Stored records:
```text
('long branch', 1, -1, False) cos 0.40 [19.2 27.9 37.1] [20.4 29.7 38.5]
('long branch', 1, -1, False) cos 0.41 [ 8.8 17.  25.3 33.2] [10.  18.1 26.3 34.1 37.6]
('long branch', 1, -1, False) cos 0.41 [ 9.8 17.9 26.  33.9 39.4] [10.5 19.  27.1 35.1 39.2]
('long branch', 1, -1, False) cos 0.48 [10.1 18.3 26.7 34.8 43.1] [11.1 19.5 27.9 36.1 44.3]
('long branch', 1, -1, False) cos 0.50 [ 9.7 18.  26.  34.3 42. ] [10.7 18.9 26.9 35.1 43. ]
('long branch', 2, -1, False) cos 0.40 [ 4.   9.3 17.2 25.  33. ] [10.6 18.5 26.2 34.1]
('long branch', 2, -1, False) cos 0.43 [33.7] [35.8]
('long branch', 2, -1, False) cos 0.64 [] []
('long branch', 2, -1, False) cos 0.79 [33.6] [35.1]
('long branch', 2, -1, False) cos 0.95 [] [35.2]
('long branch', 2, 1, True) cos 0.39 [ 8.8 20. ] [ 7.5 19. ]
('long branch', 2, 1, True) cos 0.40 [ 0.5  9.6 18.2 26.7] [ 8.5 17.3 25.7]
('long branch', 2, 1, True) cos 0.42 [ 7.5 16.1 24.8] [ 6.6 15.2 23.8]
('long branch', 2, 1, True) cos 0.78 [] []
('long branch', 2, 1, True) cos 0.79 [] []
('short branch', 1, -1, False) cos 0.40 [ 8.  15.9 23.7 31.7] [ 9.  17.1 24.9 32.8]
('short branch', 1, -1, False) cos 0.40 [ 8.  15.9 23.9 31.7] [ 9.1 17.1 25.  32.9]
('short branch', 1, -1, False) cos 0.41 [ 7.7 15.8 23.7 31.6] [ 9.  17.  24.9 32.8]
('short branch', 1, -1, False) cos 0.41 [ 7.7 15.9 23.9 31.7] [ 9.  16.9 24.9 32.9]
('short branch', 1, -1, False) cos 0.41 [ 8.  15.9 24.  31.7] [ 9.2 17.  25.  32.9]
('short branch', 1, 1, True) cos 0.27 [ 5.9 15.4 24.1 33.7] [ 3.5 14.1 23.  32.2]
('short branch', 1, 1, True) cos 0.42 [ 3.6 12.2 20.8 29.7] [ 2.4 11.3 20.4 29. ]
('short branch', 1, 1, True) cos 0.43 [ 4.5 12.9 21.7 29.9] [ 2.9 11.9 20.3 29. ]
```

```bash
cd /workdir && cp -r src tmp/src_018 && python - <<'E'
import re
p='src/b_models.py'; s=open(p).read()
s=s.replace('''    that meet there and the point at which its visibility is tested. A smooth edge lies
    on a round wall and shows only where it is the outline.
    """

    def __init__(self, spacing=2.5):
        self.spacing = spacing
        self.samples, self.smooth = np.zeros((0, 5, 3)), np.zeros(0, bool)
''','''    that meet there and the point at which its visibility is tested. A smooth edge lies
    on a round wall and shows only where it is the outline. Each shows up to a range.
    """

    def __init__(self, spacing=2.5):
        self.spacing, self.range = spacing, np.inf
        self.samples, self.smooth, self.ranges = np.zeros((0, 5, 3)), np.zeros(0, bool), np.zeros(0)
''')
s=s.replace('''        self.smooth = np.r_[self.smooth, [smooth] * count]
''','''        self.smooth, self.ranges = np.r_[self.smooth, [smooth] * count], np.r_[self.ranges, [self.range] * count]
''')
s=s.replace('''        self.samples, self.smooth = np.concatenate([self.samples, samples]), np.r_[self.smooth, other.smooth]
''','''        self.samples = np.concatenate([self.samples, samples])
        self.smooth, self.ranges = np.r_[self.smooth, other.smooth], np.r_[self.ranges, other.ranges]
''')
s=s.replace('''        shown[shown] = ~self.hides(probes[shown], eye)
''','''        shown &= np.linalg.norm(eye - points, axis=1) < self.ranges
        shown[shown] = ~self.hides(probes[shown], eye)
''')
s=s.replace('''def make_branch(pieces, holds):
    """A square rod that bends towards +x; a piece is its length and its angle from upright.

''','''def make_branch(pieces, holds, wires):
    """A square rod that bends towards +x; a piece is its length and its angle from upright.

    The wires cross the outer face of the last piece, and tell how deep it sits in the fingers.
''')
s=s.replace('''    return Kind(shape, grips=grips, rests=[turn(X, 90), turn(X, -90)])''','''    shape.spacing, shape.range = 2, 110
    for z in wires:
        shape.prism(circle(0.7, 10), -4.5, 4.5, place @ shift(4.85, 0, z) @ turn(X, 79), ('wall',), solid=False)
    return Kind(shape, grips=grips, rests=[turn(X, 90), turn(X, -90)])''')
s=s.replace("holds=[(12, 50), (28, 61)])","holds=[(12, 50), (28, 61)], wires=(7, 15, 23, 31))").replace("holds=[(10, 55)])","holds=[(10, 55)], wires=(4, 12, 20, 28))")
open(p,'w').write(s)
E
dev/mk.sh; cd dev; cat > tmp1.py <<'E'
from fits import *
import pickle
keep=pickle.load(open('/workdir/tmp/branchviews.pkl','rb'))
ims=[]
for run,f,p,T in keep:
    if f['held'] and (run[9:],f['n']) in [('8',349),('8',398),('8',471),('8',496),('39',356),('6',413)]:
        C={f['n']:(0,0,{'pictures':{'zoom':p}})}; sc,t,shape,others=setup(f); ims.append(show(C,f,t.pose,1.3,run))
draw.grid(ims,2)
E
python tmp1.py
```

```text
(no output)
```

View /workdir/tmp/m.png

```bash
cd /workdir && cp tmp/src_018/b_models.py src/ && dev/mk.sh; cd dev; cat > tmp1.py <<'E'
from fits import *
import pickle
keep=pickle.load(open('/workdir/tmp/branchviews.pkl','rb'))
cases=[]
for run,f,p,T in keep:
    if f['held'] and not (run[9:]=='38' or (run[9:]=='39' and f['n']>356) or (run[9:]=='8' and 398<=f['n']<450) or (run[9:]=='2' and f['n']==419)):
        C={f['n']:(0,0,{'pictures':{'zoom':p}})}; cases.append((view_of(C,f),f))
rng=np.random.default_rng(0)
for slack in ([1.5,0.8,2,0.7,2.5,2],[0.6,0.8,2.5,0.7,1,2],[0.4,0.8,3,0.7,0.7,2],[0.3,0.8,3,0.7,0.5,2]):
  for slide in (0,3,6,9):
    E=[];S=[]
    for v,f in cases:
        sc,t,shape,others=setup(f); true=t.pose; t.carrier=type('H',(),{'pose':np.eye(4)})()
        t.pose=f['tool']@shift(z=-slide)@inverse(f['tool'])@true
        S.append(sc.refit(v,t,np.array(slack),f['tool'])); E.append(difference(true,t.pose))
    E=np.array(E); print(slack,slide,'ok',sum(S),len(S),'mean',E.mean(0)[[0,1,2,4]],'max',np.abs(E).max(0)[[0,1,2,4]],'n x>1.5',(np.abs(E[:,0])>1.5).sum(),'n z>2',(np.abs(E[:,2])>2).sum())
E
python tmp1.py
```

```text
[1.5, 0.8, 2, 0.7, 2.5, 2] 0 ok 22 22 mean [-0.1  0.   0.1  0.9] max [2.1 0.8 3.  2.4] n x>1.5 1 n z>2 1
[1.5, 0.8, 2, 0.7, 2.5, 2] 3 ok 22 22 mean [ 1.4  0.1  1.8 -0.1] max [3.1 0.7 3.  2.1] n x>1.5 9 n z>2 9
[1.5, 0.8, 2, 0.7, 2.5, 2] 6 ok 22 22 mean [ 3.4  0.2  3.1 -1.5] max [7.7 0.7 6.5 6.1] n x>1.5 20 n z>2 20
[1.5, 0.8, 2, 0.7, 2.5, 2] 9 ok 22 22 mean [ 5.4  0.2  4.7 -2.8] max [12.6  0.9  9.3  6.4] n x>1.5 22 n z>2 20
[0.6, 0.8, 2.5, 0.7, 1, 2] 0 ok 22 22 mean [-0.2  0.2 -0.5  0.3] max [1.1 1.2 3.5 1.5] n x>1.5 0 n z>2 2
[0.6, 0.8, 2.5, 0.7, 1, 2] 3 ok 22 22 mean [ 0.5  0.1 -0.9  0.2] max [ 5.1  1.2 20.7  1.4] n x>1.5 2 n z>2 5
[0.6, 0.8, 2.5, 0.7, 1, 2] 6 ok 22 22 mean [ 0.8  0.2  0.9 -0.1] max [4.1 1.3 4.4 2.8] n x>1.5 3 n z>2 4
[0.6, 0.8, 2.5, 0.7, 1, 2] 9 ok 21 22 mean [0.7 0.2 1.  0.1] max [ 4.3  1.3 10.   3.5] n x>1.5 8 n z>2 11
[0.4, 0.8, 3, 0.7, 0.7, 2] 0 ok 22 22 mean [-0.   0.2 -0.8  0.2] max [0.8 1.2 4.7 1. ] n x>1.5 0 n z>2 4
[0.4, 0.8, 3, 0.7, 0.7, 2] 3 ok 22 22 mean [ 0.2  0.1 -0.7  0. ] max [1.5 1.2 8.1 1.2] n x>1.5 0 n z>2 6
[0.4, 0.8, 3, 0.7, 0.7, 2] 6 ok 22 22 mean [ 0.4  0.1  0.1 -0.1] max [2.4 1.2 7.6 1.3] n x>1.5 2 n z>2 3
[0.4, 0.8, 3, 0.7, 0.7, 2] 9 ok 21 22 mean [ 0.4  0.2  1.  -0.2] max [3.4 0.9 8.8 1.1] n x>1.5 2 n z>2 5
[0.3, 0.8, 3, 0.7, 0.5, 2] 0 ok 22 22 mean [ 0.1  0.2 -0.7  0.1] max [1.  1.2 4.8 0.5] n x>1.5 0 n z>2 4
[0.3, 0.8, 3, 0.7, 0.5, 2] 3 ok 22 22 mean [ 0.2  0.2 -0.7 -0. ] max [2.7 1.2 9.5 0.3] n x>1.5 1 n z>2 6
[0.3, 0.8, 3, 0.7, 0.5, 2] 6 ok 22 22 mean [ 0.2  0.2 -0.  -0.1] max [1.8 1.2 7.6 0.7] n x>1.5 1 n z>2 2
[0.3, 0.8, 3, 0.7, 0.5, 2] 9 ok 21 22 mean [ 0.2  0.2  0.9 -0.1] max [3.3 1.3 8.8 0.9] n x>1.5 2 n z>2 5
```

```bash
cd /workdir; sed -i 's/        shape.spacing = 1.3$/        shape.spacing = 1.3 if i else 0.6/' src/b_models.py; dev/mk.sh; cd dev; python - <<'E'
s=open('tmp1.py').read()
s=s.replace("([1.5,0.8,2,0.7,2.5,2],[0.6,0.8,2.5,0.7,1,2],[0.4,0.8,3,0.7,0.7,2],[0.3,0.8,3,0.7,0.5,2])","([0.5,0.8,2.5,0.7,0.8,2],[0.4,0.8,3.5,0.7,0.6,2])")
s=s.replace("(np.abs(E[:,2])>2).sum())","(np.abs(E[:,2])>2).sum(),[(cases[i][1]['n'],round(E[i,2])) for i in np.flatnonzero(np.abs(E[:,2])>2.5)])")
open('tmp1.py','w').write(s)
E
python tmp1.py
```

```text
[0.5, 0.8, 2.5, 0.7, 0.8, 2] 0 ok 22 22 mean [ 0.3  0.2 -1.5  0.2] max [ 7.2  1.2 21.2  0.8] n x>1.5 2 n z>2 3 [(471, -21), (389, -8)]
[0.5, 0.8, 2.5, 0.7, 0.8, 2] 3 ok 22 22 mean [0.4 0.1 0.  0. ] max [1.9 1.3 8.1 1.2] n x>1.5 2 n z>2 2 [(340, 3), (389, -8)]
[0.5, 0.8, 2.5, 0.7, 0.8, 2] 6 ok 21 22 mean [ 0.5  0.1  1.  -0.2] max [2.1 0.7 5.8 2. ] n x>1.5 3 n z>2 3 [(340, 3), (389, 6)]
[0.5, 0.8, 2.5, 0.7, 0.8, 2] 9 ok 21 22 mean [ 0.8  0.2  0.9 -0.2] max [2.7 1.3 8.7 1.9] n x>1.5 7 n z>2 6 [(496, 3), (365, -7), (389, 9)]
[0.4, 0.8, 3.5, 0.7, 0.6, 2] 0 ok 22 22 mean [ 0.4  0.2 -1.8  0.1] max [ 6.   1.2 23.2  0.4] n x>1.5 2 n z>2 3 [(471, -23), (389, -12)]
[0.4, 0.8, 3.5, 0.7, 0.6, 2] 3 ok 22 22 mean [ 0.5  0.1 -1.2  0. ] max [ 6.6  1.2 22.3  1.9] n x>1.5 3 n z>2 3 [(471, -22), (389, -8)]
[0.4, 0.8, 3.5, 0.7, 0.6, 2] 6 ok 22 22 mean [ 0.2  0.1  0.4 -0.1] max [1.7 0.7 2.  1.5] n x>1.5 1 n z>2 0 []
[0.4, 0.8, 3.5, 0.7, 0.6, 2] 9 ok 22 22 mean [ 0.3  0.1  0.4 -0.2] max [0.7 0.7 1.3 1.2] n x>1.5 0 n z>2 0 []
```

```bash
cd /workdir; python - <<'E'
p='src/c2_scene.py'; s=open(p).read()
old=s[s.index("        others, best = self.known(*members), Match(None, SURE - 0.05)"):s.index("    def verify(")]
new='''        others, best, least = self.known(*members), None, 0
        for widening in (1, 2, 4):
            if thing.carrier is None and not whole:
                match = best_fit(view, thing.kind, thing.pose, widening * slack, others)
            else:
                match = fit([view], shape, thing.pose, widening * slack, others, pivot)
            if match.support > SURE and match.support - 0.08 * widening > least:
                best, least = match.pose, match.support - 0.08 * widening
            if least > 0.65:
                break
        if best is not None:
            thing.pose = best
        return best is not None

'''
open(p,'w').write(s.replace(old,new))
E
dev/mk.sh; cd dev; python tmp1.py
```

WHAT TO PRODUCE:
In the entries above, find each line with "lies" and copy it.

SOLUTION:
s=s.replace('''    that meet there and the point at which its visibility is tested. A smooth edge lies
''','''    that meet there and the point at which its visibility is tested. A smooth edge lies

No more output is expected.